🤖 AI Summary
This work addresses the dual challenges of dynamical system fidelity and cross-domain interpretability in nonlinear time-series forecasting. We propose the Universal Delay Embedding (UDE) framework, which uniquely unifies Takens’ embedding theorem with Koopman operator theory: raw time series are first mapped into Hankel matrix subspaces—treated as structured 2D inputs—and then processed by a self-attention encoder that learns dynamics-invariant representations. Coupled with deep image modeling, UDE enables end-to-end linearized prediction while preserving the underlying system’s topological and dynamical structure.

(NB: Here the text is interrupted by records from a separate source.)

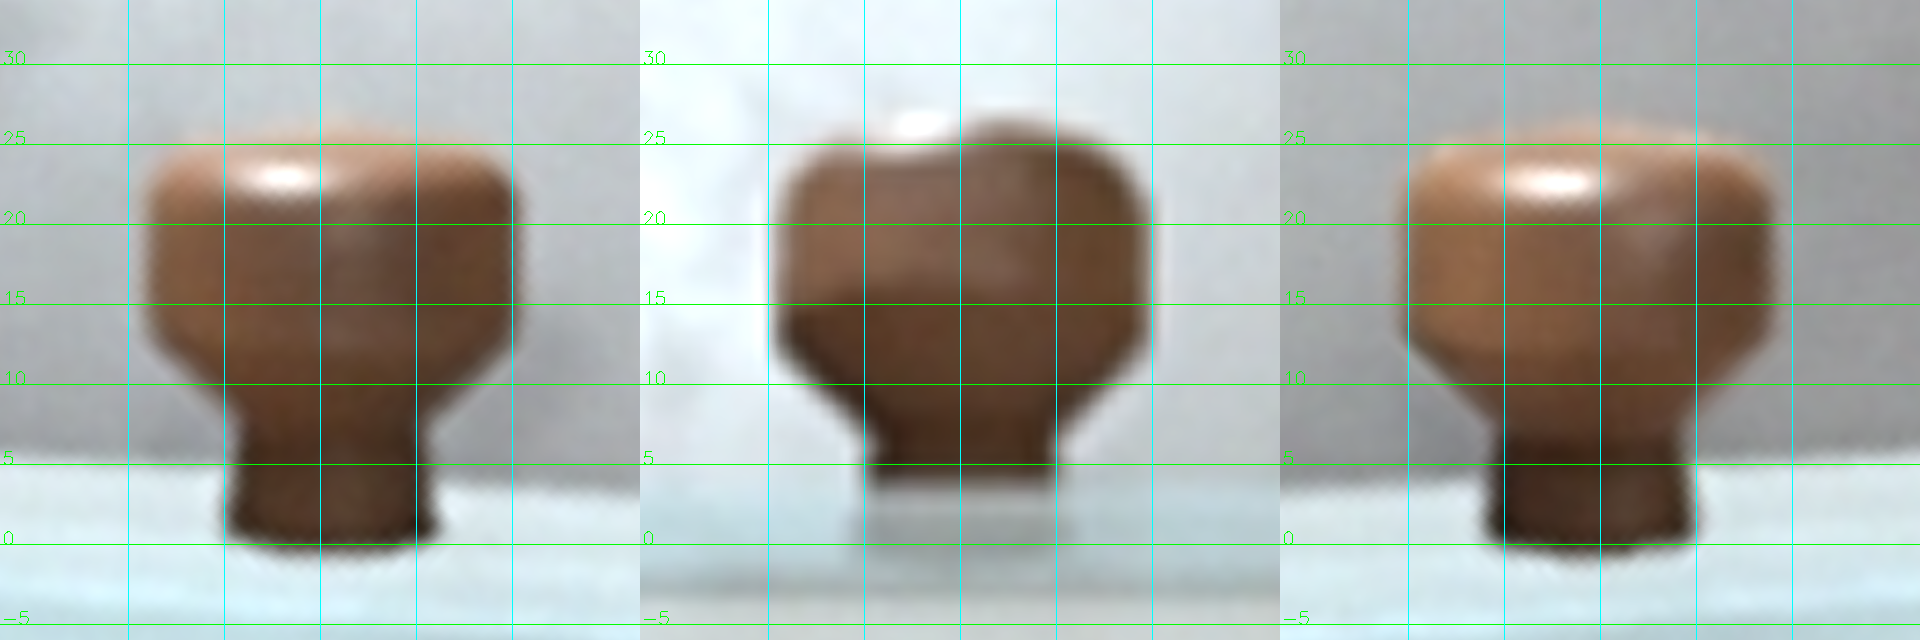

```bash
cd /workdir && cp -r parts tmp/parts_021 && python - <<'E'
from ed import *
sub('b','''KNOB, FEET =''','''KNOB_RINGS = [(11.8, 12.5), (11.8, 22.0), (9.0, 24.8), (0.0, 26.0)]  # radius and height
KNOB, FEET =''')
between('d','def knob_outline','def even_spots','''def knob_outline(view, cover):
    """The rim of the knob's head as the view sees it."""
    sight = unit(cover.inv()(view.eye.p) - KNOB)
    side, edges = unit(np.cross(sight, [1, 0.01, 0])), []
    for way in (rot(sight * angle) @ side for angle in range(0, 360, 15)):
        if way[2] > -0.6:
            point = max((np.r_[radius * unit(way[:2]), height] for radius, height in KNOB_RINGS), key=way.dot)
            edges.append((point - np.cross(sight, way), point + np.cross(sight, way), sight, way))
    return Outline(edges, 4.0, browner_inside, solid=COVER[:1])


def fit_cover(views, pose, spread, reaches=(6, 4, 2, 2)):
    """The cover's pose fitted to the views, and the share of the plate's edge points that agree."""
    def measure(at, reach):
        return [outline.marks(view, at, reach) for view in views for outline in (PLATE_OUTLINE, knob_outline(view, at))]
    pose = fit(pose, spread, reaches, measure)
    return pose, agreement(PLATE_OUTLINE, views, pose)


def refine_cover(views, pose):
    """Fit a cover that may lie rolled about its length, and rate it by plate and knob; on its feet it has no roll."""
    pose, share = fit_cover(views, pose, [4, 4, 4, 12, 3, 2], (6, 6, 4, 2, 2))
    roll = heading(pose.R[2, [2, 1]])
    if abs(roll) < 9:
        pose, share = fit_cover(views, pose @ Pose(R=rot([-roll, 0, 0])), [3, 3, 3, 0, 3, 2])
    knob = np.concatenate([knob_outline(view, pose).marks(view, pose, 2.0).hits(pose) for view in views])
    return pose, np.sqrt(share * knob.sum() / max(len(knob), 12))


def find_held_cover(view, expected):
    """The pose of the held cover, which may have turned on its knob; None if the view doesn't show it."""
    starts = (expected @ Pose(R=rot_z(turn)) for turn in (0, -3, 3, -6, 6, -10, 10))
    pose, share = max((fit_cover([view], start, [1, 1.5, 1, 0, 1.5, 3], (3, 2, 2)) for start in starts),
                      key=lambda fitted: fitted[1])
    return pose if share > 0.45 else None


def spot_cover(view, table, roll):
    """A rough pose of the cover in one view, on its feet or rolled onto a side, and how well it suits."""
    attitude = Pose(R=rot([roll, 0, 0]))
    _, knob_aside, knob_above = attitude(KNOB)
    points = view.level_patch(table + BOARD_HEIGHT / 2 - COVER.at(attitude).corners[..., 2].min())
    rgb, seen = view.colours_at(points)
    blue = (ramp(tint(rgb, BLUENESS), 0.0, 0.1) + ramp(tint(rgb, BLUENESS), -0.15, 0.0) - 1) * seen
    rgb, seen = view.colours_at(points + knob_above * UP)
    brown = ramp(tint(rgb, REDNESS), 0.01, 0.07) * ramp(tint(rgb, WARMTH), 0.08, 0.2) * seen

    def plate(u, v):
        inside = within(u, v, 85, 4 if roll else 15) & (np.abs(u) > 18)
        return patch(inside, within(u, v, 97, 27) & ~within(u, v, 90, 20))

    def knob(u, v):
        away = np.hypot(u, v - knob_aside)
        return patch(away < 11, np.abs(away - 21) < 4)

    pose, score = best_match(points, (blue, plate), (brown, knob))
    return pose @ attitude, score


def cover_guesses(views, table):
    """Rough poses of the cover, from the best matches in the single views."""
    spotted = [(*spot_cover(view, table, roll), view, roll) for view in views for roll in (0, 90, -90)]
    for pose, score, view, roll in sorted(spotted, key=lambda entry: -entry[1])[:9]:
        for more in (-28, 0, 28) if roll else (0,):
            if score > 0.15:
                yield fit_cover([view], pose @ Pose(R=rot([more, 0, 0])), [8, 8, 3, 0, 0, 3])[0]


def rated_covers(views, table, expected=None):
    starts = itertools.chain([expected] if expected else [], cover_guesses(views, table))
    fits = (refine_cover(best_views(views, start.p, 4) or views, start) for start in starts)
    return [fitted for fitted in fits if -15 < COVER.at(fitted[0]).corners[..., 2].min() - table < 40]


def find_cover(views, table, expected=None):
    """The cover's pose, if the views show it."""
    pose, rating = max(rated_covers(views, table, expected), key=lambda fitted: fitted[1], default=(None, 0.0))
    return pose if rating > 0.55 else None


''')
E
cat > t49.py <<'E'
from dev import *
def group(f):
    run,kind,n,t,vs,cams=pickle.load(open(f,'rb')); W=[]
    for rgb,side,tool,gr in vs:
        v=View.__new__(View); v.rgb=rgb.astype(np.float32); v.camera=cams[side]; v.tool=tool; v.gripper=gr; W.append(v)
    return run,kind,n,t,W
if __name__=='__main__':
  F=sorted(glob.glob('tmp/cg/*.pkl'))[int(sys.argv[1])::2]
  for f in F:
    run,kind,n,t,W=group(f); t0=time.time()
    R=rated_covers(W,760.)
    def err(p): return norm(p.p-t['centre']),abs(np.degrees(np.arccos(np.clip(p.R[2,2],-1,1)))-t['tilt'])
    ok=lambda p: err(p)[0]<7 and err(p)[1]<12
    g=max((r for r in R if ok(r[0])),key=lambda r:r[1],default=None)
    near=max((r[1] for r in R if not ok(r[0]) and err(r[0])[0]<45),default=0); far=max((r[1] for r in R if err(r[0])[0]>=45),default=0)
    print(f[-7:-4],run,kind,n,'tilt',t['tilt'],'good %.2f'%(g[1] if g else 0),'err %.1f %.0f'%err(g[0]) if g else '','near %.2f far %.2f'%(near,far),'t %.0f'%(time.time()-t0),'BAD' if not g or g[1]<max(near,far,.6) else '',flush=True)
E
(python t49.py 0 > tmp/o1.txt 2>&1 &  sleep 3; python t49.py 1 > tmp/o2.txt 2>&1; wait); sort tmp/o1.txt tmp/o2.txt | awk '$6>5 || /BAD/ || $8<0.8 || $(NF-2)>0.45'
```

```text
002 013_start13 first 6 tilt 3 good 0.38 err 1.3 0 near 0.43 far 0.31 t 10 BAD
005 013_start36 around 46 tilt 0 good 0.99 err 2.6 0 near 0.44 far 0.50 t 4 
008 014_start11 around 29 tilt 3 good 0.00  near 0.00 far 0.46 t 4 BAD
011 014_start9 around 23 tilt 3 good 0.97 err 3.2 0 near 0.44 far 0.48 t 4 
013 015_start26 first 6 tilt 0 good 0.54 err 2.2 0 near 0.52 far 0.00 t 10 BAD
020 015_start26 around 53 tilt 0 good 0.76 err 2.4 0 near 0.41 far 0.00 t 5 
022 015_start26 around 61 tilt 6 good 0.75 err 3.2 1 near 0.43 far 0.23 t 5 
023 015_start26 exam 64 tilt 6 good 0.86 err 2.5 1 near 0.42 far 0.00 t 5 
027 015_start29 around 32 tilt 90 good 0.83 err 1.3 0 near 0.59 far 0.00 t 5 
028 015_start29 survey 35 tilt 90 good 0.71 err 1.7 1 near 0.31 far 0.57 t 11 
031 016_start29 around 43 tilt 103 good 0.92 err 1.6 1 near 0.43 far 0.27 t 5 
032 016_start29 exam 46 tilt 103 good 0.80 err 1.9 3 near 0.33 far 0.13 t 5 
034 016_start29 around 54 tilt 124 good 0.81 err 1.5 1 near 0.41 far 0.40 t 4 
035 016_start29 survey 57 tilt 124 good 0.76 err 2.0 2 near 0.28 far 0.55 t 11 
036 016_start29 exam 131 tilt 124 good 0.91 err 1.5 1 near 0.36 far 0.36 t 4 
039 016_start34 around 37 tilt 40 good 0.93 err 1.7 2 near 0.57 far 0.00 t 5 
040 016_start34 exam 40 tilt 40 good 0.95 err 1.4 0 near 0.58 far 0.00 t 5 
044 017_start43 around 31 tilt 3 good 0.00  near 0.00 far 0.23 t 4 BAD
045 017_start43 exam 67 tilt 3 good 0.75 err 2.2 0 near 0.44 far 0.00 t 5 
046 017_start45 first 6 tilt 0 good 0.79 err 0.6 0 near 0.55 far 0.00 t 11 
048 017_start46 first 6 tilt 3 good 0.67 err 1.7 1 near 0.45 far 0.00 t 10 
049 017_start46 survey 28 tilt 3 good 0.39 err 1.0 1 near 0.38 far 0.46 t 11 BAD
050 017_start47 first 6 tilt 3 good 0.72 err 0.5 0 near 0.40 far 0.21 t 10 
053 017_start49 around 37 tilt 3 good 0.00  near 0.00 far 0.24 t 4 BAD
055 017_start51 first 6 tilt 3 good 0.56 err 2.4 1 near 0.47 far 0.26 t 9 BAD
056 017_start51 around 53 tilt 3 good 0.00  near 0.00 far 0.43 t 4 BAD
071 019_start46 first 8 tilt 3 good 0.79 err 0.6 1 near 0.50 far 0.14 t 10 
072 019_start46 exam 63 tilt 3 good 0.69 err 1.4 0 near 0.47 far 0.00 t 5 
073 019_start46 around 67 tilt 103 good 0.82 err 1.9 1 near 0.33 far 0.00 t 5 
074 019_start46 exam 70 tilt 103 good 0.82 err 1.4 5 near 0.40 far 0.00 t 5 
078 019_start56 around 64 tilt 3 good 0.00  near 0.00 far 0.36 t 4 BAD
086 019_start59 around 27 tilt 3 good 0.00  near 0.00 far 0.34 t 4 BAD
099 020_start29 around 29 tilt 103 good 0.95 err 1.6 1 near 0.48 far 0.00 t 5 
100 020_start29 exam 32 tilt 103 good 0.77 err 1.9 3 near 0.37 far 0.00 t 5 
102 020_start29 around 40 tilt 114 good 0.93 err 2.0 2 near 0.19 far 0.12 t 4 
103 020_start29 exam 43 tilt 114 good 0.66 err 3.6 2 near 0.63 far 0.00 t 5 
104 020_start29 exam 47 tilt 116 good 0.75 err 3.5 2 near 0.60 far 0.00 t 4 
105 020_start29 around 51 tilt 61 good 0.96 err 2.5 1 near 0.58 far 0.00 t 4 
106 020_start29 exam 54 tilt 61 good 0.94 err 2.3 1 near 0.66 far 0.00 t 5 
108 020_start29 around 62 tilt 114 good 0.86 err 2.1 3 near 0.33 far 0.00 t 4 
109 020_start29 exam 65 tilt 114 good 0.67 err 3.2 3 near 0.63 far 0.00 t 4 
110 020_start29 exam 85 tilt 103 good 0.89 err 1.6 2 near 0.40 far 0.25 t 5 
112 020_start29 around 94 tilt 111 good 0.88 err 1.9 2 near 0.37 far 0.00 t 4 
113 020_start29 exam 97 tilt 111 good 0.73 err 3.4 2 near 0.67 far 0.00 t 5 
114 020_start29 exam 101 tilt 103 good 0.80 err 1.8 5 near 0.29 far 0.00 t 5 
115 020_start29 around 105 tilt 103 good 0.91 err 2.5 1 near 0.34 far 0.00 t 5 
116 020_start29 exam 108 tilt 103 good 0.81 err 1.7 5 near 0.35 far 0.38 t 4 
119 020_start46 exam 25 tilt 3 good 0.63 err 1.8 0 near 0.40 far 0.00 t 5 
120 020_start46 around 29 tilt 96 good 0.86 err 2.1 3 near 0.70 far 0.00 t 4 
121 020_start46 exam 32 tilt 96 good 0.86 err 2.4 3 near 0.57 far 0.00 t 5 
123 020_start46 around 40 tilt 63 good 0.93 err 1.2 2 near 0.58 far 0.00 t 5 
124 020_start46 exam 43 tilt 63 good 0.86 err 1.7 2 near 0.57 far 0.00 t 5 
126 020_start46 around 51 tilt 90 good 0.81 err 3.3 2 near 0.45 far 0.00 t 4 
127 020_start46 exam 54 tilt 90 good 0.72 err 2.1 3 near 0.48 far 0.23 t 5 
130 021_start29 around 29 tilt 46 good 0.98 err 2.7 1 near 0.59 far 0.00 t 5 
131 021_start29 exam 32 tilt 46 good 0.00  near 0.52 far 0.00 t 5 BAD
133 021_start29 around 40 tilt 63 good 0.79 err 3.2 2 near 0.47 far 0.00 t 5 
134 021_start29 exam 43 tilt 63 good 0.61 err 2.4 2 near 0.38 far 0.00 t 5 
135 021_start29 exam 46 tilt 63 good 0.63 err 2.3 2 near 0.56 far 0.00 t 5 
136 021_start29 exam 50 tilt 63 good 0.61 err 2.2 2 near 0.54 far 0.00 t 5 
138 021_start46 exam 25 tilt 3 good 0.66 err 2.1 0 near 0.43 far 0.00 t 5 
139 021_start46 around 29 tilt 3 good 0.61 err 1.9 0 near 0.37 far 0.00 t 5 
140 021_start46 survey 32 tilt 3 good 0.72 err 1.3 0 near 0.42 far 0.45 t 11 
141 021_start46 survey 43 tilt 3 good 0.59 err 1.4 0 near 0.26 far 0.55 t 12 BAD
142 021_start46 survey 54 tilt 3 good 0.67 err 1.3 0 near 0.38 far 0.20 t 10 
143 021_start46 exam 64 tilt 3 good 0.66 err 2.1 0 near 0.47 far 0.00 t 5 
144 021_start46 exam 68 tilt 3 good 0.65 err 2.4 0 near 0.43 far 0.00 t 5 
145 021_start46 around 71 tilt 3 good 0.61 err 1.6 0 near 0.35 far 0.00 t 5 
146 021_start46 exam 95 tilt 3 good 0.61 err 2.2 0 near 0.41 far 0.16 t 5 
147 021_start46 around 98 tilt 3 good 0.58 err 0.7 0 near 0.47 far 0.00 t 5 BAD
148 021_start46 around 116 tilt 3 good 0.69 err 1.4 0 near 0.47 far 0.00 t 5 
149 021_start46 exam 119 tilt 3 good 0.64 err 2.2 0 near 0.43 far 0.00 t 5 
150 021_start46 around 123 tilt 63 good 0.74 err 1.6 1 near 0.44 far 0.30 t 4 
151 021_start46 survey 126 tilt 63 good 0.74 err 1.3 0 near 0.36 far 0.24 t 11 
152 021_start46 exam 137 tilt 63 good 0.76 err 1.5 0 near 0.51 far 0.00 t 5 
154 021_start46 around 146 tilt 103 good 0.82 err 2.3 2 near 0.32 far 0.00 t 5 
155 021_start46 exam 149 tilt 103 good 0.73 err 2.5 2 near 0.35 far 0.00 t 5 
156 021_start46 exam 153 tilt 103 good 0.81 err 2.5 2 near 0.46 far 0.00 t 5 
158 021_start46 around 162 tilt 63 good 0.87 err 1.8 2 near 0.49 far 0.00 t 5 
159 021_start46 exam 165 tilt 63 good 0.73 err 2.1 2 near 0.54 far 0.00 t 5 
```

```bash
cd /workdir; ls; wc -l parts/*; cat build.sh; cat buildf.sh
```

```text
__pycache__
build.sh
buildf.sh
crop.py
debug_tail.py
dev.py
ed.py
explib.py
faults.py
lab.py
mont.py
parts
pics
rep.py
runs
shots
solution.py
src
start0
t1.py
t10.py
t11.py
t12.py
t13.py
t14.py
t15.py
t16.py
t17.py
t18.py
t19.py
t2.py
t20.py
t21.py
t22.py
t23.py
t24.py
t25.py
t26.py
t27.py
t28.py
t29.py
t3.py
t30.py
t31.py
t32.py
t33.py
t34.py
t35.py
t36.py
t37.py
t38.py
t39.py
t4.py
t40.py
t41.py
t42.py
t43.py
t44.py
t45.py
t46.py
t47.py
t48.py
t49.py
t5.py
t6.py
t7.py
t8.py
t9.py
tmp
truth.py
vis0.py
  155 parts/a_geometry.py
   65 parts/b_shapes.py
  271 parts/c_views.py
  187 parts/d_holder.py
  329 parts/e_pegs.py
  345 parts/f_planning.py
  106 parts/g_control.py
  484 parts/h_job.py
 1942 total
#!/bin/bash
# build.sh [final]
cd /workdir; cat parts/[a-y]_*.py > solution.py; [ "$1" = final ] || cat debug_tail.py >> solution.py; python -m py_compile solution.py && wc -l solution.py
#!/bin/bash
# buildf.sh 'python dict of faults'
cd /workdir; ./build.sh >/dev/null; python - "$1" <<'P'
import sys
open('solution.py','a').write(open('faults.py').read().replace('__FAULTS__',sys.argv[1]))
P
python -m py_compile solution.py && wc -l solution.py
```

Crucially, this design enhances both interpretability and generalization. Evaluated across multiple benchmarks and real-world climate datasets, UDE achieves over 20% average reduction in mean squared error and demonstrates strong fine-tuning performance. These results substantiate its viability and practicality as a universal foundation model for time-series analysis.
📝 Abstract
This study introduces Universal Delay Embedding (UDE), a pretrained foundation model designed to revolutionize time-series forecasting through principled integration of delay embedding representation and Koopman operator prediction. Leveraging Takens' embedding theorem, UDE as a dynamical representation of observed data constructs two-dimensional subspace patches from Hankel matrices, theoretically preserving dynamical and topological properties of underlying dynamical systems. Such patches are viewed as images, which can be efficiently processed by exploiting advanced deep learning technologies. Computationally, these patches further serve as tokens for learning a self-attention encoder, thus enabling accurate prediction of nonlinear time-series by a finite-dimensional Koopman operator in a linear manner in a latent space. Extensive evaluations across various benchmarks and real-world climate datasets demonstrate over 20% average reduction in mean squared error versus state-of-the-art foundation models, alongside superior generalization in fine-tuning scenarios. In particular, the learned dynamical representations and Koopman operator prediction forms from the patches exhibit exceptional interpretability, with consistent identification of topologically informative subspaces and robust encoding of domain-invariant dynamics, establishing UDE as a scalable, interpretable framework for universal time-series modeling and forecasting with broad scientific and industrial applicability.